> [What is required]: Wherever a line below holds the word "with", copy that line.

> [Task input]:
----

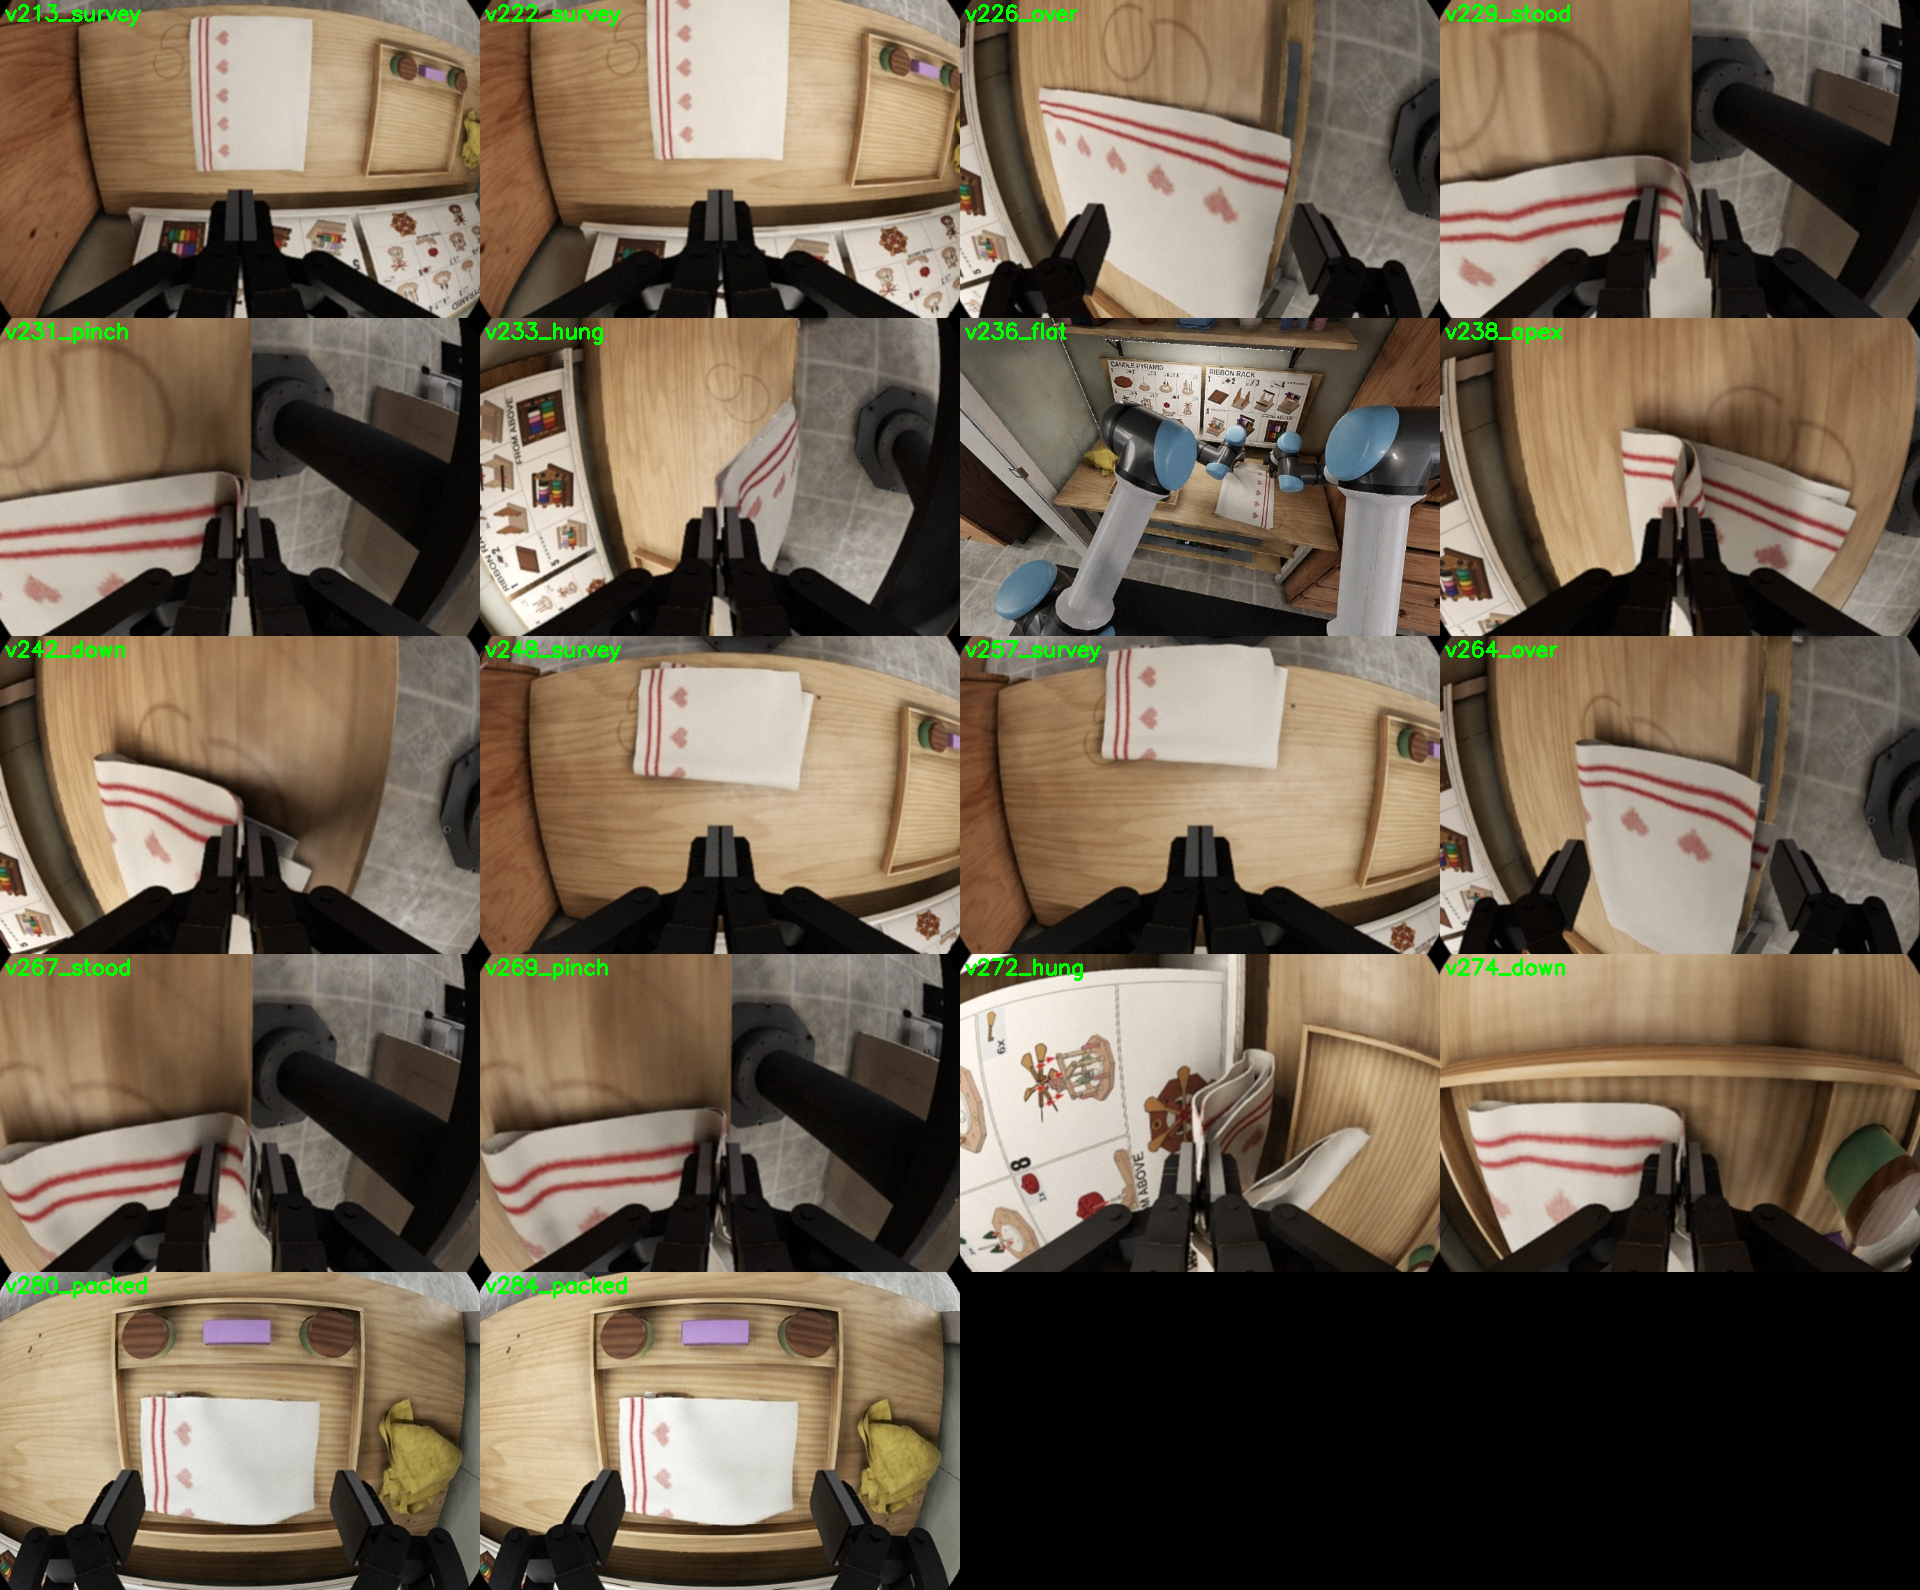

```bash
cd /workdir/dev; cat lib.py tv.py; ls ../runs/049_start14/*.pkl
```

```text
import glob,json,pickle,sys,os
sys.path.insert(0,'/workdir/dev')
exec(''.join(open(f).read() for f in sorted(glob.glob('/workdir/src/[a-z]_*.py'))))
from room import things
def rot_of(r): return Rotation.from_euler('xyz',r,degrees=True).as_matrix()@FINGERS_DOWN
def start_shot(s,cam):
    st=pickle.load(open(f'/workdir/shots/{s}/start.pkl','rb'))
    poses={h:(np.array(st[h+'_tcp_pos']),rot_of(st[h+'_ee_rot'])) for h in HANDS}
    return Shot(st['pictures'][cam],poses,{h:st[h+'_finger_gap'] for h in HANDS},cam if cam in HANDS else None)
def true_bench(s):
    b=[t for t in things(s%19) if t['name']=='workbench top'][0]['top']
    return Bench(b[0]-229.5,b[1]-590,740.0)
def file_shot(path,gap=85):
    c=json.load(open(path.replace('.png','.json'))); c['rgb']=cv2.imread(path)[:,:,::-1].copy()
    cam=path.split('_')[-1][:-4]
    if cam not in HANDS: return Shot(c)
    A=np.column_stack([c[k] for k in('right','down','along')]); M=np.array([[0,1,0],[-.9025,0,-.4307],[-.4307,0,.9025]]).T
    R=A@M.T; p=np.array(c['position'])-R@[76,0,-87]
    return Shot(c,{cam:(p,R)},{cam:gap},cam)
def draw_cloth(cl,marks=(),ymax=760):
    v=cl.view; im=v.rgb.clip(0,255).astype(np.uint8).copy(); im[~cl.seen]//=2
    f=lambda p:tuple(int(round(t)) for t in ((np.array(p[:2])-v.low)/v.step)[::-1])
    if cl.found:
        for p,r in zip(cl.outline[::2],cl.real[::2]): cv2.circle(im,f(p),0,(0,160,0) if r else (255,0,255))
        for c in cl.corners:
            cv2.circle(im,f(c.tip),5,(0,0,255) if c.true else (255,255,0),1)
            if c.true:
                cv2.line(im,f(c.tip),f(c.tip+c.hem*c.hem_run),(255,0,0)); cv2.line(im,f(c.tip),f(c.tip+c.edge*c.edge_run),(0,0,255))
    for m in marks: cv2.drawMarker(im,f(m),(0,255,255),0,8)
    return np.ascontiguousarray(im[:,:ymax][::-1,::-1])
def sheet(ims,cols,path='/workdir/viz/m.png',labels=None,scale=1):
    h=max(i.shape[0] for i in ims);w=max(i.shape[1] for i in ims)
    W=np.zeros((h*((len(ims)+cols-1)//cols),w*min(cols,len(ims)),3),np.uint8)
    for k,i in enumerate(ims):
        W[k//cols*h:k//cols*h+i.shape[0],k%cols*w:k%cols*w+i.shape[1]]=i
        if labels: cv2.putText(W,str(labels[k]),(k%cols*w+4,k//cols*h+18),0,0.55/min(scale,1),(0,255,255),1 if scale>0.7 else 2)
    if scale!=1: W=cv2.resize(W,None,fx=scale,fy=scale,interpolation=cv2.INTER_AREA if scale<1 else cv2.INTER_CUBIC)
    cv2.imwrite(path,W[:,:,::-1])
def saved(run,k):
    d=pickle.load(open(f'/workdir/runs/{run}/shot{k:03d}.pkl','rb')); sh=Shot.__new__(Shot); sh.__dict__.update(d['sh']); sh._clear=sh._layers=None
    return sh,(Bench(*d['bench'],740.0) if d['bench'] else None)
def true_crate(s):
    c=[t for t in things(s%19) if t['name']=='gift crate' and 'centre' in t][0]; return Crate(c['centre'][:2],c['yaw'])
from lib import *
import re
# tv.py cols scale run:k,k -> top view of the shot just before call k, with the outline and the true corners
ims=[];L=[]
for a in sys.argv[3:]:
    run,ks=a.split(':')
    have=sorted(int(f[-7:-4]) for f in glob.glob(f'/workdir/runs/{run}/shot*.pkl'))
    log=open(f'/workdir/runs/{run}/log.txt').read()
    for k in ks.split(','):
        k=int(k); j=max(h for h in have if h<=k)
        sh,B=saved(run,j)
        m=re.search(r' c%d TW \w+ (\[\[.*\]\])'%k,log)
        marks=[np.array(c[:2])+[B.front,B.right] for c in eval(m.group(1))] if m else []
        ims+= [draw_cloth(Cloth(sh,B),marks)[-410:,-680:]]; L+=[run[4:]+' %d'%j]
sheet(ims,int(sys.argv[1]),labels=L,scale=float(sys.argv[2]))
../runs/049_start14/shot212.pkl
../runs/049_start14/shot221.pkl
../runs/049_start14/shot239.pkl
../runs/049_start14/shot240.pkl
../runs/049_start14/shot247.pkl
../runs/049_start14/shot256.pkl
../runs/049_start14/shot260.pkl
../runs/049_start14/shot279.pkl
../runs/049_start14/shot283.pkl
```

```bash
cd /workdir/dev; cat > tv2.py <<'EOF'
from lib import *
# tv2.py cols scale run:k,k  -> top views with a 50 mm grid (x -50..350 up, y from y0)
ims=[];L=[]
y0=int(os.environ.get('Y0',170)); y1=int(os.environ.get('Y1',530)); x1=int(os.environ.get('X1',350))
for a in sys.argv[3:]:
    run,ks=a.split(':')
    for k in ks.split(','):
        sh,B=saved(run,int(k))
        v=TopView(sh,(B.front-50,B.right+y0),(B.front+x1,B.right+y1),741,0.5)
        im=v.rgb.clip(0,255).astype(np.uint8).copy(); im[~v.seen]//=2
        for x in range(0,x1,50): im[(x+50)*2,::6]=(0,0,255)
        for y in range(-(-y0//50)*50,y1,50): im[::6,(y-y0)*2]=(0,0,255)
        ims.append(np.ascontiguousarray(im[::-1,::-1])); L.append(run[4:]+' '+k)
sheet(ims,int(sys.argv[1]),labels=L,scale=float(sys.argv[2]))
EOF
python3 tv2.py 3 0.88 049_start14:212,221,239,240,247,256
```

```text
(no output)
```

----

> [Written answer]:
# tv.py cols scale run:k,k -> top view of the shot just before call k, with the outline and the true corners
# tv2.py cols scale run:k,k  -> top views with a 50 mm grid (x -50..350 up, y from y0)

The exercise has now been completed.